We really enjoyed our experience and were very fortunate to have hosts that we got on with and that were real genuinely nice people with an incredible interest in others and almost constant contact with their adult children back home. I have tried to contact my son, but his monosyllabic answers and bewilderment as to what I want, make these interactions largely painful for all concerned, so I just text him here and there to remind him I am still alive.
We couldn’t get a flight home for another day so had to be tourists again and find a hotel for the night en route to Athens. We found the Dias Hotel in Nafplio (£28 for double room including breakfast), a beautiful little town on the coast a couple of hours out of Athens. It was populated by well-dressed Greeks on this Sunday afternoon and is full of shops selling upmarket woven linen, honey and crafts.

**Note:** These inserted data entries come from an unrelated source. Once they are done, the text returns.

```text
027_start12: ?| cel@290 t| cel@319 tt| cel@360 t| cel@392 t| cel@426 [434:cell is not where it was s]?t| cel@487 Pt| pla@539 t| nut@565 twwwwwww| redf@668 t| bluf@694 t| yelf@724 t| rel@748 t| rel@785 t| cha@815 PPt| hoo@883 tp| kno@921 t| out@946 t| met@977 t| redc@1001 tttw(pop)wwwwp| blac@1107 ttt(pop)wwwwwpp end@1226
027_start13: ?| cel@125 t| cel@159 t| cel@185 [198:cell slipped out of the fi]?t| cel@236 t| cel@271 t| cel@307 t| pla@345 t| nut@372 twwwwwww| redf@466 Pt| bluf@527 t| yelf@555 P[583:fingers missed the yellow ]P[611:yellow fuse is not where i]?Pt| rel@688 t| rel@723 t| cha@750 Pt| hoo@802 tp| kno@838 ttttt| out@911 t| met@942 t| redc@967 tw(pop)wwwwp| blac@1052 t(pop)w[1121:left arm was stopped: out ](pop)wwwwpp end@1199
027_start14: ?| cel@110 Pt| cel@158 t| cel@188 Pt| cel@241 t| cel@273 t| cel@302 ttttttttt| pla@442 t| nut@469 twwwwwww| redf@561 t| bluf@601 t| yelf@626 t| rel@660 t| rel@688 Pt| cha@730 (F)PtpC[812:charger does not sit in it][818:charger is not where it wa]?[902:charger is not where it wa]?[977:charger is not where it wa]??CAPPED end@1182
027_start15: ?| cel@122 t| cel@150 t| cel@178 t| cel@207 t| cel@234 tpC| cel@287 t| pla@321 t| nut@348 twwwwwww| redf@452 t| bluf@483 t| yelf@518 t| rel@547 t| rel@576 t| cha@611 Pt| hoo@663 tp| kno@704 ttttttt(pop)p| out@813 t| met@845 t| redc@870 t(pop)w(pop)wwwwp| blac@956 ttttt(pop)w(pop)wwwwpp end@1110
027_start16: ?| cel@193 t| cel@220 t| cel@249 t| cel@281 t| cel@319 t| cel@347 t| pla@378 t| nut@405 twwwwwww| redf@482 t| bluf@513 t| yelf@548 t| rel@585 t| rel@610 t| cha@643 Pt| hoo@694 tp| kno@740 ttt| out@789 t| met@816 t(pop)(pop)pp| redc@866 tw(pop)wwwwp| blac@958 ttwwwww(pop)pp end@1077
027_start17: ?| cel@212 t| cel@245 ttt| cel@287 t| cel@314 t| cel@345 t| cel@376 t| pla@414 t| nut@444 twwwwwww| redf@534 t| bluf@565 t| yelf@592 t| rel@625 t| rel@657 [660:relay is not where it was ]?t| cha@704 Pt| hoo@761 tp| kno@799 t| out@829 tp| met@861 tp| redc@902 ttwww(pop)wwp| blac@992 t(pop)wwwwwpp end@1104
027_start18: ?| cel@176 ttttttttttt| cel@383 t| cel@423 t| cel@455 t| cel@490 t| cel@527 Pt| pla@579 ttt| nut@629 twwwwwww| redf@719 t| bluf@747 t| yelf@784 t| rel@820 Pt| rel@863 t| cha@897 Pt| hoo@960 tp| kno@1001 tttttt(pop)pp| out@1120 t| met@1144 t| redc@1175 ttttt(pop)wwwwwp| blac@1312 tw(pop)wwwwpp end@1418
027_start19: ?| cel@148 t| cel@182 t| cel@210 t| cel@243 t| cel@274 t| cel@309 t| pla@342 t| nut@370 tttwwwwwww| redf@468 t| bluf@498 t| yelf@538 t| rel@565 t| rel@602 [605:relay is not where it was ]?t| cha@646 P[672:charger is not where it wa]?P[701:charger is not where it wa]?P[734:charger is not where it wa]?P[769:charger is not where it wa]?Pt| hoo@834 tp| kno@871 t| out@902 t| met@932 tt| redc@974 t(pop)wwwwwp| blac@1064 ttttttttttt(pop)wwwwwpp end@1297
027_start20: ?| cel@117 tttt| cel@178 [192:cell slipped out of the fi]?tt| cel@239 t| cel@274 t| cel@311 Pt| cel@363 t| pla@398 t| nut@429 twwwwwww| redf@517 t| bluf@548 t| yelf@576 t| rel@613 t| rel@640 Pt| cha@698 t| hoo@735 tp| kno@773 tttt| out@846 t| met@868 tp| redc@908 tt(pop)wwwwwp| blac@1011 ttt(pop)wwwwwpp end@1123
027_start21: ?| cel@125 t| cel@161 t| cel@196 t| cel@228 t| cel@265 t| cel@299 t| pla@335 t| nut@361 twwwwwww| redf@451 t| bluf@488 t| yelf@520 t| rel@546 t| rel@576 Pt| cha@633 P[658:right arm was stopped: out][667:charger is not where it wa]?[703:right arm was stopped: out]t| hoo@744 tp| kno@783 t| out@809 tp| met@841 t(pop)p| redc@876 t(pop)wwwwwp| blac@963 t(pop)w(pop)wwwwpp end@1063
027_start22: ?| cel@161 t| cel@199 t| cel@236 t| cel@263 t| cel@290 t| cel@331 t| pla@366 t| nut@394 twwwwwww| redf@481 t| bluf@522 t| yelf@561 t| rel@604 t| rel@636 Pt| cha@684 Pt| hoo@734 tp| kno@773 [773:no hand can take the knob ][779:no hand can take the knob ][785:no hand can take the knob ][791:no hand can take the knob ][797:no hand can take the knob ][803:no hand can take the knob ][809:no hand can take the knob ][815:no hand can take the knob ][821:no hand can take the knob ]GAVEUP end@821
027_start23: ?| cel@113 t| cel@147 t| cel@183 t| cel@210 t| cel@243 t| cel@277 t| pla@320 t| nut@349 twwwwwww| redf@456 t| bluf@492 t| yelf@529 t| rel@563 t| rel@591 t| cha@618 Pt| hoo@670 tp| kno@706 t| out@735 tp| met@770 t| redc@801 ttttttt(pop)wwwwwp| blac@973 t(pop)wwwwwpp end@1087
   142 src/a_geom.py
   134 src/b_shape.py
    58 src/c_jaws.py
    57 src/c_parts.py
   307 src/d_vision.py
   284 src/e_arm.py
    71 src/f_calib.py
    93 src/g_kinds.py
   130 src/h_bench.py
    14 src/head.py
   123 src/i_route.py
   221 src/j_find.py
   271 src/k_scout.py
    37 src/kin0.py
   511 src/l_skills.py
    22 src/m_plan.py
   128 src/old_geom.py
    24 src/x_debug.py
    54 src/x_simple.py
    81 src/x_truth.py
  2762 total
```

There is a castle on the hill which we can see from our room and the place has a Venetian feel to it. I hobbled about in a pained and crooked fashion in the sunshine.
It’s January and there were three people swimming in the sea in just their trunks. They didn’t look Greek because the Greeks were wearing their coats indoors like sensible people. I’m putting money on this one being German. He had that look about him. Whilst he was in the sea in January in his pants. That look.
Our hotel receptionist told us she is off to London for a 5 day visit in February and grilled us with lots of questions about the Tube, Buckingham Palace and other obvious tourist sights. We told her it would be cold and probably rainy because we are purveyors of absolute truth. She asked how often it would rain. I said maybe 4 times a week, which I thought was breaking it to her gently and was also frankly a potential lie. Her eyes almost popped from her head at the concept of such a place. She was equally visibly dismayed that the temperature was unlikely to rise beyond 10 degrees C. I felt terribly responsible for the British weather and wanted it not to be so. It will be grey, wet cold and miserable. That’s why we’re in bloody Greece, love. She’ll have a great time. I told her to go to Brighton.
My back is so painful and my ability to walk is so limited that for the first time ever in my life, I have requested Special Assistance at the airport for the flight home. My fear now is that I’ll wake up completely fine tomorrow and look like a right malingerer. I’ll have to put on a limp.
So if you happen to see me doing skids in a wheelchair round Gatwick in the early hours of Tuesday morning, please remember that I could have been an Olympian and have some respect. And if you are in Gatwick in the early hours of Tuesday morning for Keith’s sake give us a lift home because I can’t carry my rucksack and we’ve got to get the train back to Worthing in order to be home for precisely 30 hours before we head back to Portugal to open a bank account in order to buy our new house. This life is getting absolutely bloody stupid.